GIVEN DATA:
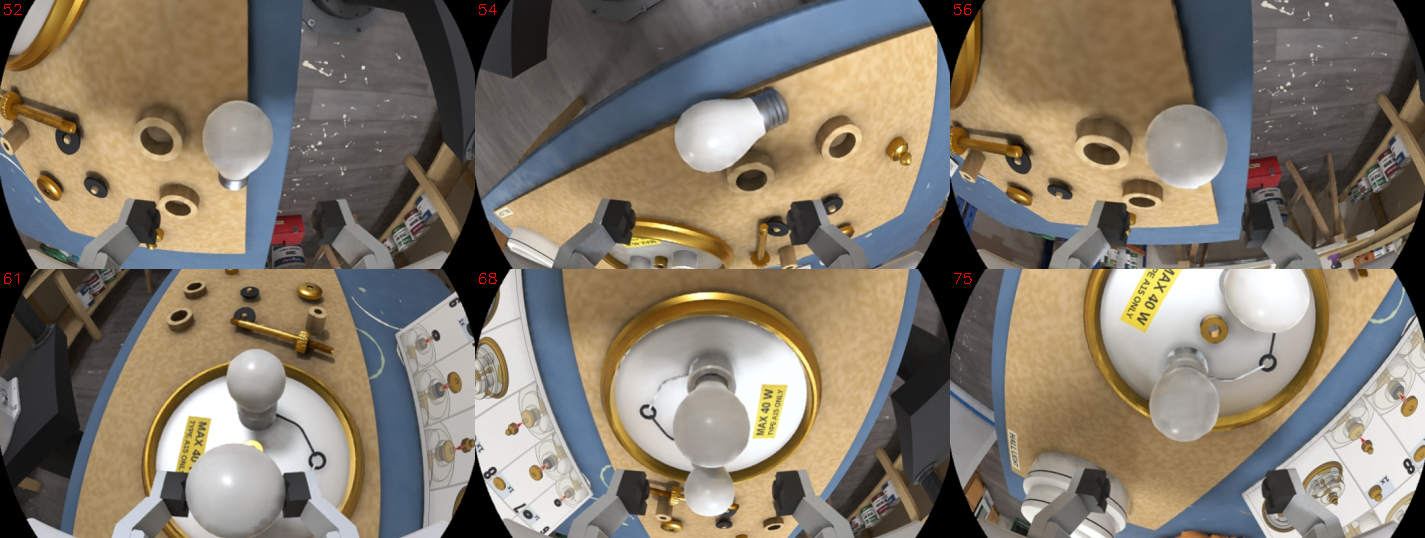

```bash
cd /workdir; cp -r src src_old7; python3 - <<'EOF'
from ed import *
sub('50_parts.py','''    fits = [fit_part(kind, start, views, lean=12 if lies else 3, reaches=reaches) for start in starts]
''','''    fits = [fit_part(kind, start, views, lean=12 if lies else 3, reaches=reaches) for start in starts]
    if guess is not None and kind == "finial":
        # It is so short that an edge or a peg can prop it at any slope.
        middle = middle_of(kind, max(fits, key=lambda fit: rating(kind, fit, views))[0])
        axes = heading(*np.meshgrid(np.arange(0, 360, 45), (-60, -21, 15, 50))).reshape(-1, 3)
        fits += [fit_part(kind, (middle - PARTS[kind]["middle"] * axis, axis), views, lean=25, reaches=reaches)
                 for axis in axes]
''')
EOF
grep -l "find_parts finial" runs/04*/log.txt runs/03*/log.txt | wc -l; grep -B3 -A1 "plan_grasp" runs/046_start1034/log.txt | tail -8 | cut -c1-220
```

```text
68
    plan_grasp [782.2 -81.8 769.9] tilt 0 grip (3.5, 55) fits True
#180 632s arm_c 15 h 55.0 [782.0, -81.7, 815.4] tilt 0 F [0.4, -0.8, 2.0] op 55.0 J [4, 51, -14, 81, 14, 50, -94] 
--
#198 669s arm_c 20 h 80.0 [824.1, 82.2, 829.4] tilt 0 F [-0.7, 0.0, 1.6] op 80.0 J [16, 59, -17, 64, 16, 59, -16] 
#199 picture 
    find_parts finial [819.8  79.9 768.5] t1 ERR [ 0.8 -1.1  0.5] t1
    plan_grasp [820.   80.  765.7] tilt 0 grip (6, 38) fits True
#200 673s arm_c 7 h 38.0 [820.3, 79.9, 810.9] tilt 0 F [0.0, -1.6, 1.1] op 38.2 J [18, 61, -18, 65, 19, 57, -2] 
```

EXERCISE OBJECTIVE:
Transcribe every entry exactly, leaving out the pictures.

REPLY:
```bash
cd /workdir; cp -r src src_old7; python3 - <<'EOF'
from ed import *
sub('50_parts.py','''    fits = [fit_part(kind, start, views, lean=12 if lies else 3, reaches=reaches) for start in starts]
''','''    fits = [fit_part(kind, start, views, lean=12 if lies else 3, reaches=reaches) for start in starts]
    if guess is not None and kind == "finial":
        # It is so short that an edge or a peg can prop it at any slope.
        middle = middle_of(kind, max(fits, key=lambda fit: rating(kind, fit, views))[0])
        axes = heading(*np.meshgrid(np.arange(0, 360, 45), (-60, -21, 15, 50))).reshape(-1, 3)
        fits += [fit_part(kind, (middle - PARTS[kind]["middle"] * axis, axis), views, lean=25, reaches=reaches)
                 for axis in axes]
''')
EOF
grep -l "find_parts finial" runs/04*/log.txt runs/03*/log.txt | wc -l; grep -B3 -A1 "plan_grasp" runs/046_start1034/log.txt | tail -8 | cut -c1-220
```

```text
68
    plan_grasp [782.2 -81.8 769.9] tilt 0 grip (3.5, 55) fits True
#180 632s arm_c 15 h 55.0 [782.0, -81.7, 815.4] tilt 0 F [0.4, -0.8, 2.0] op 55.0 J [4, 51, -14, 81, 14, 50, -94] 
--
#198 669s arm_c 20 h 80.0 [824.1, 82.2, 829.4] tilt 0 F [-0.7, 0.0, 1.6] op 80.0 J [16, 59, -17, 64, 16, 59, -16] 
#199 picture 
    find_parts finial [819.8  79.9 768.5] t1 ERR [ 0.8 -1.1  0.5] t1
    plan_grasp [820.   80.  765.7] tilt 0 grip (6, 38) fits True
#200 673s arm_c 7 h 38.0 [820.3, 79.9, 810.9] tilt 0 F [0.0, -1.6, 1.1] op 38.2 J [18, 61, -18, 65, 19, 57, -2] 
```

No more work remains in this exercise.